Investor’s Title was not significantly undervalued at the time of purchase (Jan-Apr ’21). However, the relatively low downside risk of this stock provides reasonable protection against permanent capital loss. The likelihood of a small dividend, the possibility of a special dividend of up to 7-9%, and the ongoing potential for continued revenue and margin growth are all sound reasons for the investment. However, at this point, I am not adding to my position of ITIC as their recent (Q1/2021) results were at a record level, pushing the stock price near my estimate of fair value.
The Edge – Is ITIC is better than a 50/50 bet?
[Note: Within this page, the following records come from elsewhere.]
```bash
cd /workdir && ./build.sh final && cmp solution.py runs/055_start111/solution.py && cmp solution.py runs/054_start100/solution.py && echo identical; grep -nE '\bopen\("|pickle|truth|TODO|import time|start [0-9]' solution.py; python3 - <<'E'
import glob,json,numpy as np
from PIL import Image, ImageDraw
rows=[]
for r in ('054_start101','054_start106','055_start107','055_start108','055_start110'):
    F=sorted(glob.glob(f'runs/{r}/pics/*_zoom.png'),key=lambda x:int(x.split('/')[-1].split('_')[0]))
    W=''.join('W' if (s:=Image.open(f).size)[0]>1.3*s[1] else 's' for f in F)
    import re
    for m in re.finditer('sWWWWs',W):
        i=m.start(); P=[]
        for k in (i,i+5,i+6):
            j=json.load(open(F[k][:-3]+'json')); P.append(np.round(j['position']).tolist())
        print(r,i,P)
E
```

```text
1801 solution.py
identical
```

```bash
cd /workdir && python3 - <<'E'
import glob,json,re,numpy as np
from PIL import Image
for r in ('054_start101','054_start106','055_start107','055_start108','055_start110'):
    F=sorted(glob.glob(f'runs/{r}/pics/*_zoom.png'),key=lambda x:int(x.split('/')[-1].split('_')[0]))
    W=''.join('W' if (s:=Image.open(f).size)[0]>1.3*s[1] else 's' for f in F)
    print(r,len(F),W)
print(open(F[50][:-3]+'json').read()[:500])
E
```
As write-ups on this site progress, some sections will
become standard. One such section will
be why the investment is better than 50/50 (or random selection) bet on the
market such as an indexing ETF. As this concept is core to my overall
investment strategy, I will discuss this concept in more detail in a future
post.
At this point, I fundamentally see my only edge in the ITIC investment as:
a.) An ability to invest in this small, unfollowed company status
b.) A lower return expectation as a cash substitute with its protection from downside risk
c.) An ability to adopt a longer investment horizon vs. the average market participant
As none of these “edges” are specific enough to provide a significantly higher than market return, the investment in ITIC represents a weak upside case against its strong downside. My position, therefore, is smaller than it might otherwise be.
In the coming months, I will continue to research & analyze
the competitive advantage that has allowed ITIC to grow and assess whether this
growth is likely to continue, accelerate or stall. At the
same time, should shares become cheaper, I may look to add to my position if
the research yields a favorable growth outlook.